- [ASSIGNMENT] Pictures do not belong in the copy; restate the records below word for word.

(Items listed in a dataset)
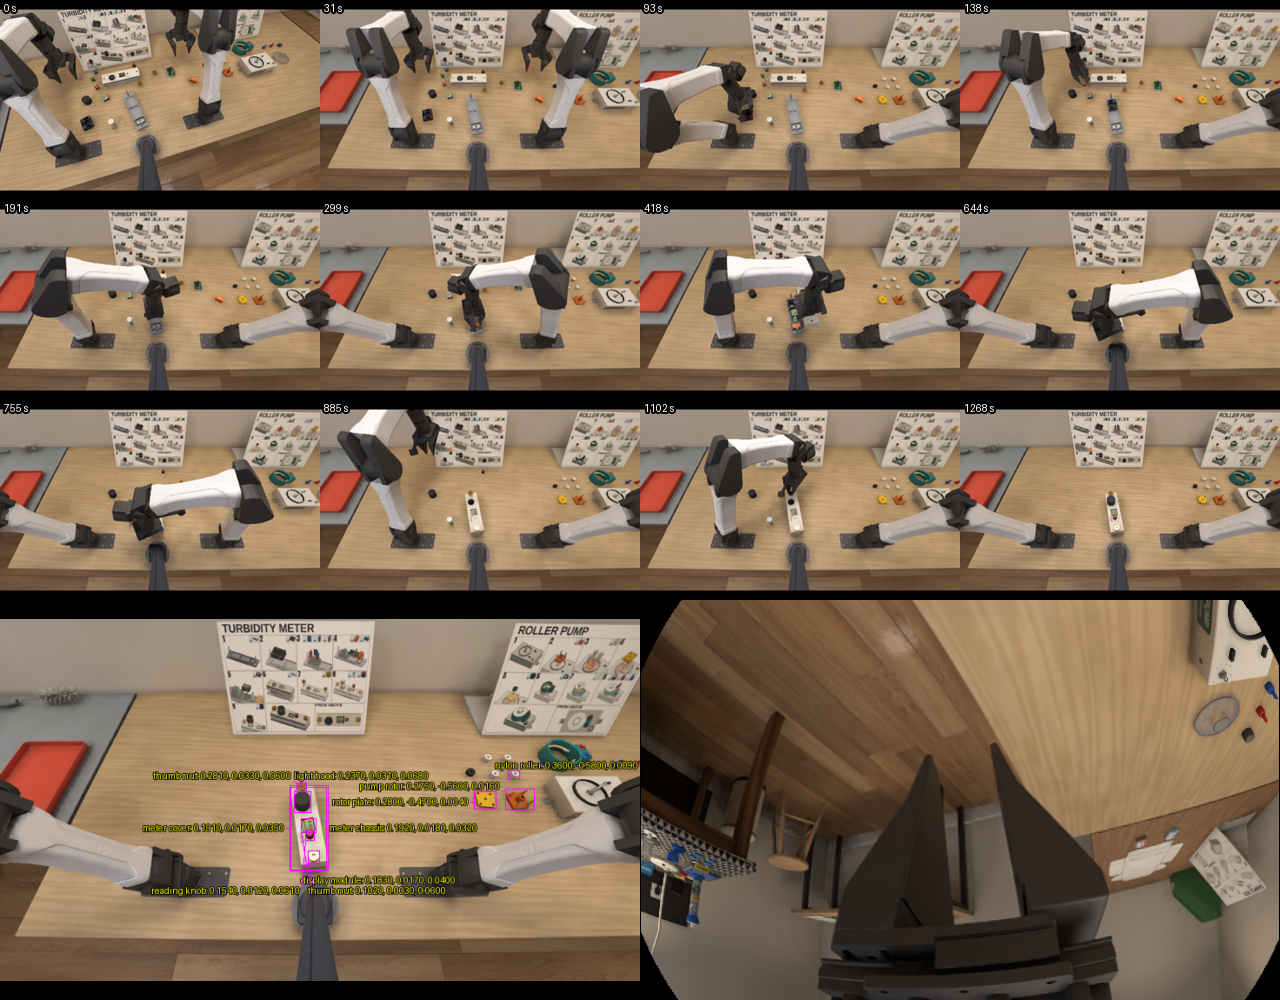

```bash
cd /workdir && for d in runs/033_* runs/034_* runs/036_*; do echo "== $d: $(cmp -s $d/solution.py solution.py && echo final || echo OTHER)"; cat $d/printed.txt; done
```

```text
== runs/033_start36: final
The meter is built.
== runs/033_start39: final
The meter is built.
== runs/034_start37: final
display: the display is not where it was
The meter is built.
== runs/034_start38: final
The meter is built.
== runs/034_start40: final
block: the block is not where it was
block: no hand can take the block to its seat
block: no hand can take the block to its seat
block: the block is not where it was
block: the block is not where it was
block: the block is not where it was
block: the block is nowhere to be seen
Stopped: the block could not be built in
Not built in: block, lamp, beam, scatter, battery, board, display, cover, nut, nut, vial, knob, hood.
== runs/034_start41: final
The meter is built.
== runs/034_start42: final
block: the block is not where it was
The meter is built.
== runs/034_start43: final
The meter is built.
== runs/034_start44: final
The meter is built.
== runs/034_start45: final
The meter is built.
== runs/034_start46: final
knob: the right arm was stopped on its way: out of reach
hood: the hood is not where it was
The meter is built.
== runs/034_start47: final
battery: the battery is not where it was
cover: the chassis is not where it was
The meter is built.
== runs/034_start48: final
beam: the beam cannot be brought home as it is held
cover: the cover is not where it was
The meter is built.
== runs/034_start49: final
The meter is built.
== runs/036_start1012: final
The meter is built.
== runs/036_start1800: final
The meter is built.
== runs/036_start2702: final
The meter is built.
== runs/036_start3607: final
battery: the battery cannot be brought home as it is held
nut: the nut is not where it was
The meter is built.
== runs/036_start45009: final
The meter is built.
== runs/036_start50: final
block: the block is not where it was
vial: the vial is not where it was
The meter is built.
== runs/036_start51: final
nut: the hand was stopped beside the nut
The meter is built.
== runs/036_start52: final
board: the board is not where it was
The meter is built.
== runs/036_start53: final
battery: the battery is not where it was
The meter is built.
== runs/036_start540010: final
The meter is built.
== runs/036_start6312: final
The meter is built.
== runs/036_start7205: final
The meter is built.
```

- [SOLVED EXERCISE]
```bash
cd /workdir && for d in runs/033_* runs/034_* runs/036_*; do echo "== $d: $(cmp -s $d/solution.py solution.py && echo final || echo OTHER)"; cat $d/printed.txt; done
```

```text
== runs/033_start36: final
The meter is built.
== runs/033_start39: final
The meter is built.
== runs/034_start37: final
display: the display is not where it was
The meter is built.
== runs/034_start38: final
The meter is built.
== runs/034_start40: final
block: the block is not where it was
block: no hand can take the block to its seat
block: no hand can take the block to its seat
block: the block is not where it was
block: the block is not where it was
block: the block is not where it was
block: the block is nowhere to be seen
Stopped: the block could not be built in
Not built in: block, lamp, beam, scatter, battery, board, display, cover, nut, nut, vial, knob, hood.
== runs/034_start41: final
The meter is built.
== runs/034_start42: final
block: the block is not where it was
The meter is built.
== runs/034_start43: final
The meter is built.
== runs/034_start44: final
The meter is built.
== runs/034_start45: final
The meter is built.
== runs/034_start46: final
knob: the right arm was stopped on its way: out of reach
hood: the hood is not where it was
The meter is built.
== runs/034_start47: final
battery: the battery is not where it was
cover: the chassis is not where it was
The meter is built.
== runs/034_start48: final
beam: the beam cannot be brought home as it is held
cover: the cover is not where it was
The meter is built.
== runs/034_start49: final
The meter is built.
== runs/036_start1012: final
The meter is built.
== runs/036_start1800: final
The meter is built.
== runs/036_start2702: final
The meter is built.
== runs/036_start3607: final
battery: the battery cannot be brought home as it is held
nut: the nut is not where it was
The meter is built.
== runs/036_start45009: final
The meter is built.
== runs/036_start50: final
block: the block is not where it was
vial: the vial is not where it was
The meter is built.
== runs/036_start51: final
nut: the hand was stopped beside the nut
The meter is built.
== runs/036_start52: final
board: the board is not where it was
The meter is built.
== runs/036_start53: final
battery: the battery is not where it was
The meter is built.
== runs/036_start540010: final
The meter is built.
== runs/036_start6312: final
The meter is built.
== runs/036_start7205: final
The meter is built.
```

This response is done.